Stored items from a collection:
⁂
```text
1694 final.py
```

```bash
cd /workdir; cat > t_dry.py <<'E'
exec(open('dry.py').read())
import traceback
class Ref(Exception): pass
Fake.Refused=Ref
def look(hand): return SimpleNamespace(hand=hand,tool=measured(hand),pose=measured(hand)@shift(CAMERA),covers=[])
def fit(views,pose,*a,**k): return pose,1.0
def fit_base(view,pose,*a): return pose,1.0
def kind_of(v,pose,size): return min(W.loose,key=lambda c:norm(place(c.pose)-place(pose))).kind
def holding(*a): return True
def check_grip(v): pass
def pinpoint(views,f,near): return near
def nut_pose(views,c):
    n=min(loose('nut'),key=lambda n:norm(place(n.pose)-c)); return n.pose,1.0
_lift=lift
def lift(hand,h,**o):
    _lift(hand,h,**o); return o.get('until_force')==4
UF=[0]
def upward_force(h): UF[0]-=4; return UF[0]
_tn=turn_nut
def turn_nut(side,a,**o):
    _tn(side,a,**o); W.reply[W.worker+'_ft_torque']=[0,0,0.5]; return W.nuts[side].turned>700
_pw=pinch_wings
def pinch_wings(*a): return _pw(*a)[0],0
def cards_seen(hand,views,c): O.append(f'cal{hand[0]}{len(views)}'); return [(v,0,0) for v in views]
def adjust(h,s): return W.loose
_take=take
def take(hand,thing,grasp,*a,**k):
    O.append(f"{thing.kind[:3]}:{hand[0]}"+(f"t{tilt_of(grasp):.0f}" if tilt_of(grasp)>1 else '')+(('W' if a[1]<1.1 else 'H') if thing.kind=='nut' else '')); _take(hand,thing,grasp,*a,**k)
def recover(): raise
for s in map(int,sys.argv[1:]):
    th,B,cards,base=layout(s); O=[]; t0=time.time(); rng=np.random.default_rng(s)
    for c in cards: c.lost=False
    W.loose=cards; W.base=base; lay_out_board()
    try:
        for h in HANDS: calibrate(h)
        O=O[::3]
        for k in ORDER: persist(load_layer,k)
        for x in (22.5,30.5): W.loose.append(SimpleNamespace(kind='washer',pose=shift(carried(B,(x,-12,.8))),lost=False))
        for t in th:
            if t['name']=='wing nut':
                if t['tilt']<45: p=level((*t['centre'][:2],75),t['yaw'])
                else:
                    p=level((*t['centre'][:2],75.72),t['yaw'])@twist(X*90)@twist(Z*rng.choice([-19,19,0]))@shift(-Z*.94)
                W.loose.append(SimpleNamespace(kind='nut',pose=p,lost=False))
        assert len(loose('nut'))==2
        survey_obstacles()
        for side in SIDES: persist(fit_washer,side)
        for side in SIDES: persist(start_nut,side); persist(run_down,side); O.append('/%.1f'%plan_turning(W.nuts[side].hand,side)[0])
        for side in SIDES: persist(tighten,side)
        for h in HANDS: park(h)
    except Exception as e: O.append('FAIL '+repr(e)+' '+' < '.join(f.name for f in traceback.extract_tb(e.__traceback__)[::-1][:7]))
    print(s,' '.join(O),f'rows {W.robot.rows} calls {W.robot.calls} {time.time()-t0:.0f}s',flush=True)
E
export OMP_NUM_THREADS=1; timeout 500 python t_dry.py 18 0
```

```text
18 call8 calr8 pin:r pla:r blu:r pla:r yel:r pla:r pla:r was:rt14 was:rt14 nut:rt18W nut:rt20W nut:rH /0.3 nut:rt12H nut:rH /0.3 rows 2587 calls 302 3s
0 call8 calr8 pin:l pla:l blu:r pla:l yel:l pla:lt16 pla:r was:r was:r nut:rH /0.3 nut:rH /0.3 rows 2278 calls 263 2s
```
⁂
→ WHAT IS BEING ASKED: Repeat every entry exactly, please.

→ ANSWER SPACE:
```text
1694 final.py
```

```bash
cd /workdir; cat > t_dry.py <<'E'
exec(open('dry.py').read())
import traceback
class Ref(Exception): pass
Fake.Refused=Ref
def look(hand): return SimpleNamespace(hand=hand,tool=measured(hand),pose=measured(hand)@shift(CAMERA),covers=[])
def fit(views,pose,*a,**k): return pose,1.0
def fit_base(view,pose,*a): return pose,1.0
def kind_of(v,pose,size): return min(W.loose,key=lambda c:norm(place(c.pose)-place(pose))).kind
def holding(*a): return True
def check_grip(v): pass
def pinpoint(views,f,near): return near
def nut_pose(views,c):
    n=min(loose('nut'),key=lambda n:norm(place(n.pose)-c)); return n.pose,1.0
_lift=lift
def lift(hand,h,**o):
    _lift(hand,h,**o); return o.get('until_force')==4
UF=[0]
def upward_force(h): UF[0]-=4; return UF[0]
_tn=turn_nut
def turn_nut(side,a,**o):
    _tn(side,a,**o); W.reply[W.worker+'_ft_torque']=[0,0,0.5]; return W.nuts[side].turned>700
_pw=pinch_wings
def pinch_wings(*a): return _pw(*a)[0],0
def cards_seen(hand,views,c): O.append(f'cal{hand[0]}{len(views)}'); return [(v,0,0) for v in views]
def adjust(h,s): return W.loose
_take=take
def take(hand,thing,grasp,*a,**k):
    O.append(f"{thing.kind[:3]}:{hand[0]}"+(f"t{tilt_of(grasp):.0f}" if tilt_of(grasp)>1 else '')+(('W' if a[1]<1.1 else 'H') if thing.kind=='nut' else '')); _take(hand,thing,grasp,*a,**k)
def recover(): raise
for s in map(int,sys.argv[1:]):
    th,B,cards,base=layout(s); O=[]; t0=time.time(); rng=np.random.default_rng(s)
    for c in cards: c.lost=False
    W.loose=cards; W.base=base; lay_out_board()
    try:
        for h in HANDS: calibrate(h)
        O=O[::3]
        for k in ORDER: persist(load_layer,k)
        for x in (22.5,30.5): W.loose.append(SimpleNamespace(kind='washer',pose=shift(carried(B,(x,-12,.8))),lost=False))
        for t in th:
            if t['name']=='wing nut':
                if t['tilt']<45: p=level((*t['centre'][:2],75),t['yaw'])
                else:
                    p=level((*t['centre'][:2],75.72),t['yaw'])@twist(X*90)@twist(Z*rng.choice([-19,19,0]))@shift(-Z*.94)
                W.loose.append(SimpleNamespace(kind='nut',pose=p,lost=False))
        assert len(loose('nut'))==2
        survey_obstacles()
        for side in SIDES: persist(fit_washer,side)
        for side in SIDES: persist(start_nut,side); persist(run_down,side); O.append('/%.1f'%plan_turning(W.nuts[side].hand,side)[0])
        for side in SIDES: persist(tighten,side)
        for h in HANDS: park(h)
    except Exception as e: O.append('FAIL '+repr(e)+' '+' < '.join(f.name for f in traceback.extract_tb(e.__traceback__)[::-1][:7]))
    print(s,' '.join(O),f'rows {W.robot.rows} calls {W.robot.calls} {time.time()-t0:.0f}s',flush=True)
E
export OMP_NUM_THREADS=1; timeout 500 python t_dry.py 18 0
```

```text
18 call8 calr8 pin:r pla:r blu:r pla:r yel:r pla:r pla:r was:rt14 was:rt14 nut:rt18W nut:rt20W nut:rH /0.3 nut:rt12H nut:rH /0.3 rows 2587 calls 302 3s
0 call8 calr8 pin:l pla:l blu:r pla:l yel:l pla:lt16 pla:r was:r was:r nut:rH /0.3 nut:rH /0.3 rows 2278 calls 263 2s
```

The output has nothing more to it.